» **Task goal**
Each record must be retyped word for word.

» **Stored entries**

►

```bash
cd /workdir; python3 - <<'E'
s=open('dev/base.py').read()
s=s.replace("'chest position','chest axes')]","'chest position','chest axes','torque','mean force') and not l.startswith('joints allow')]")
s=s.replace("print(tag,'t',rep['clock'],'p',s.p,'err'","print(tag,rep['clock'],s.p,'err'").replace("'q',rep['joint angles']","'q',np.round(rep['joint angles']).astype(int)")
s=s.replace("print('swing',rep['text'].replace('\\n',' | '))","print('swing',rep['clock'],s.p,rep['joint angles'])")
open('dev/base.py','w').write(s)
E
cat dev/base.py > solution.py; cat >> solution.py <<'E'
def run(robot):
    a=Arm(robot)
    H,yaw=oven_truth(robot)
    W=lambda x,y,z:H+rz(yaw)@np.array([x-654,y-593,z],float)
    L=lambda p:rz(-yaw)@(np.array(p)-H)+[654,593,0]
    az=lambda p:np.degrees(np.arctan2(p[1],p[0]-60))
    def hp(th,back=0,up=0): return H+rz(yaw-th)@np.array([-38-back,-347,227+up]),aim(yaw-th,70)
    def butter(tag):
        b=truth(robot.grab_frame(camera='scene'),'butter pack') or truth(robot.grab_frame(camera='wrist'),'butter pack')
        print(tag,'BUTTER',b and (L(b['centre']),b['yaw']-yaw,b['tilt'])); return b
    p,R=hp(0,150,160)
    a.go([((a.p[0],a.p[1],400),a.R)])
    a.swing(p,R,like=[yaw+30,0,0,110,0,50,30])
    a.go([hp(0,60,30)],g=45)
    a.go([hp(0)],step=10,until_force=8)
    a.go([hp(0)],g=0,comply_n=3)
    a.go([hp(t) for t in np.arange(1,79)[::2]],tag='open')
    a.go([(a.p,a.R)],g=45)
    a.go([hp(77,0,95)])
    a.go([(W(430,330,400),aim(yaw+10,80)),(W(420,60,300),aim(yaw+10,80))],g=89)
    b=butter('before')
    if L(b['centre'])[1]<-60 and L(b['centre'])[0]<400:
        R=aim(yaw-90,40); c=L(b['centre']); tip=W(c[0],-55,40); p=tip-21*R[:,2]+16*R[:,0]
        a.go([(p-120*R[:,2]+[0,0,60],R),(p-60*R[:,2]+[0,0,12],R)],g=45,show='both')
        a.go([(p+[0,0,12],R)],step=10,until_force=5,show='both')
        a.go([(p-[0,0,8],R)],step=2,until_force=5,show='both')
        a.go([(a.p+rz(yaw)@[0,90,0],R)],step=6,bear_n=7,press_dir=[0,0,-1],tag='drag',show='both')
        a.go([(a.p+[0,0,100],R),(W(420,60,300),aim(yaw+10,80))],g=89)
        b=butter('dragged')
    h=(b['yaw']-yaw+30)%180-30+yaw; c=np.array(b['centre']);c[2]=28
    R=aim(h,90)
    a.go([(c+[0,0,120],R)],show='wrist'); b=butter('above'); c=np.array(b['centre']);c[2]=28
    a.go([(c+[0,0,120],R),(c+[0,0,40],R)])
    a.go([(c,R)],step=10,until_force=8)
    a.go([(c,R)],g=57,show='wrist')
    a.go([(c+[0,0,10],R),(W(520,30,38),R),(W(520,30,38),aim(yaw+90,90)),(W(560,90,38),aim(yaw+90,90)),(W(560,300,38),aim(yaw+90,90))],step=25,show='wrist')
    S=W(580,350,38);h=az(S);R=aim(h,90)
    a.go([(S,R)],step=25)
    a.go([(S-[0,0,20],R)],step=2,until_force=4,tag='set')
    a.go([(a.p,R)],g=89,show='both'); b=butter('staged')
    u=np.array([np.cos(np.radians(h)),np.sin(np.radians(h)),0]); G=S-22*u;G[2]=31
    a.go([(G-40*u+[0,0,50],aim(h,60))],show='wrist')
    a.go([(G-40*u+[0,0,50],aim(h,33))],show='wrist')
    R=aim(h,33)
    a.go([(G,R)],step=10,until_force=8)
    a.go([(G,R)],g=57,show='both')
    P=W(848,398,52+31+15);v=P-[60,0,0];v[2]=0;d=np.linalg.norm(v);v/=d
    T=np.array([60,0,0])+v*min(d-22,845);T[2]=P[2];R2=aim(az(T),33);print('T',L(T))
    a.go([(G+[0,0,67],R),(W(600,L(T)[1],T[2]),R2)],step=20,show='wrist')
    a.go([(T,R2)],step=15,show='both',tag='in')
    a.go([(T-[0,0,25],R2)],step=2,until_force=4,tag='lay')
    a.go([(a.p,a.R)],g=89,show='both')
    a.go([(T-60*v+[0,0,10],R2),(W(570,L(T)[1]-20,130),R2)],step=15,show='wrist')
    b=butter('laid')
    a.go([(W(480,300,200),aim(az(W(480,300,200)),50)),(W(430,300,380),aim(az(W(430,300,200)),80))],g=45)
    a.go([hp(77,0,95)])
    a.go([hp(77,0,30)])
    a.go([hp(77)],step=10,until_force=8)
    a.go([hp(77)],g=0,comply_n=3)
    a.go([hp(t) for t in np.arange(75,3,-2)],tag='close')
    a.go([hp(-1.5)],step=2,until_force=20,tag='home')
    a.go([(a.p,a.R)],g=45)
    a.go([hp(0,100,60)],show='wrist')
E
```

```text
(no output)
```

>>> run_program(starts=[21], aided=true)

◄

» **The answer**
```bash
cd /workdir; python3 - <<'E'
s=open('dev/base.py').read()
s=s.replace("'chest position','chest axes')]","'chest position','chest axes','torque','mean force') and not l.startswith('joints allow')]")
s=s.replace("print(tag,'t',rep['clock'],'p',s.p,'err'","print(tag,rep['clock'],s.p,'err'").replace("'q',rep['joint angles']","'q',np.round(rep['joint angles']).astype(int)")
s=s.replace("print('swing',rep['text'].replace('\\n',' | '))","print('swing',rep['clock'],s.p,rep['joint angles'])")
open('dev/base.py','w').write(s)
E
cat dev/base.py > solution.py; cat >> solution.py <<'E'
def run(robot):
    a=Arm(robot)
    H,yaw=oven_truth(robot)
    W=lambda x,y,z:H+rz(yaw)@np.array([x-654,y-593,z],float)
    L=lambda p:rz(-yaw)@(np.array(p)-H)+[654,593,0]
    az=lambda p:np.degrees(np.arctan2(p[1],p[0]-60))
    def hp(th,back=0,up=0): return H+rz(yaw-th)@np.array([-38-back,-347,227+up]),aim(yaw-th,70)
    def butter(tag):
        b=truth(robot.grab_frame(camera='scene'),'butter pack') or truth(robot.grab_frame(camera='wrist'),'butter pack')
        print(tag,'BUTTER',b and (L(b['centre']),b['yaw']-yaw,b['tilt'])); return b
    p,R=hp(0,150,160)
    a.go([((a.p[0],a.p[1],400),a.R)])
    a.swing(p,R,like=[yaw+30,0,0,110,0,50,30])
    a.go([hp(0,60,30)],g=45)
    a.go([hp(0)],step=10,until_force=8)
    a.go([hp(0)],g=0,comply_n=3)
    a.go([hp(t) for t in np.arange(1,79)[::2]],tag='open')
    a.go([(a.p,a.R)],g=45)
    a.go([hp(77,0,95)])
    a.go([(W(430,330,400),aim(yaw+10,80)),(W(420,60,300),aim(yaw+10,80))],g=89)
    b=butter('before')
    if L(b['centre'])[1]<-60 and L(b['centre'])[0]<400:
        R=aim(yaw-90,40); c=L(b['centre']); tip=W(c[0],-55,40); p=tip-21*R[:,2]+16*R[:,0]
        a.go([(p-120*R[:,2]+[0,0,60],R),(p-60*R[:,2]+[0,0,12],R)],g=45,show='both')
        a.go([(p+[0,0,12],R)],step=10,until_force=5,show='both')
        a.go([(p-[0,0,8],R)],step=2,until_force=5,show='both')
        a.go([(a.p+rz(yaw)@[0,90,0],R)],step=6,bear_n=7,press_dir=[0,0,-1],tag='drag',show='both')
        a.go([(a.p+[0,0,100],R),(W(420,60,300),aim(yaw+10,80))],g=89)
        b=butter('dragged')
    h=(b['yaw']-yaw+30)%180-30+yaw; c=np.array(b['centre']);c[2]=28
    R=aim(h,90)
    a.go([(c+[0,0,120],R)],show='wrist'); b=butter('above'); c=np.array(b['centre']);c[2]=28
    a.go([(c+[0,0,120],R),(c+[0,0,40],R)])
    a.go([(c,R)],step=10,until_force=8)
    a.go([(c,R)],g=57,show='wrist')
    a.go([(c+[0,0,10],R),(W(520,30,38),R),(W(520,30,38),aim(yaw+90,90)),(W(560,90,38),aim(yaw+90,90)),(W(560,300,38),aim(yaw+90,90))],step=25,show='wrist')
    S=W(580,350,38);h=az(S);R=aim(h,90)
    a.go([(S,R)],step=25)
    a.go([(S-[0,0,20],R)],step=2,until_force=4,tag='set')
    a.go([(a.p,R)],g=89,show='both'); b=butter('staged')
    u=np.array([np.cos(np.radians(h)),np.sin(np.radians(h)),0]); G=S-22*u;G[2]=31
    a.go([(G-40*u+[0,0,50],aim(h,60))],show='wrist')
    a.go([(G-40*u+[0,0,50],aim(h,33))],show='wrist')
    R=aim(h,33)
    a.go([(G,R)],step=10,until_force=8)
    a.go([(G,R)],g=57,show='both')
    P=W(848,398,52+31+15);v=P-[60,0,0];v[2]=0;d=np.linalg.norm(v);v/=d
    T=np.array([60,0,0])+v*min(d-22,845);T[2]=P[2];R2=aim(az(T),33);print('T',L(T))
    a.go([(G+[0,0,67],R),(W(600,L(T)[1],T[2]),R2)],step=20,show='wrist')
    a.go([(T,R2)],step=15,show='both',tag='in')
    a.go([(T-[0,0,25],R2)],step=2,until_force=4,tag='lay')
    a.go([(a.p,a.R)],g=89,show='both')
    a.go([(T-60*v+[0,0,10],R2),(W(570,L(T)[1]-20,130),R2)],step=15,show='wrist')
    b=butter('laid')
    a.go([(W(480,300,200),aim(az(W(480,300,200)),50)),(W(430,300,380),aim(az(W(430,300,200)),80))],g=45)
    a.go([hp(77,0,95)])
    a.go([hp(77,0,30)])
    a.go([hp(77)],step=10,until_force=8)
    a.go([hp(77)],g=0,comply_n=3)
    a.go([hp(t) for t in np.arange(75,3,-2)],tag='close')
    a.go([hp(-1.5)],step=2,until_force=20,tag='home')
    a.go([(a.p,a.R)],g=45)
    a.go([hp(0,100,60)],show='wrist')
E
```

```text
(no output)
```

>>> run_program(starts=[21], aided=true)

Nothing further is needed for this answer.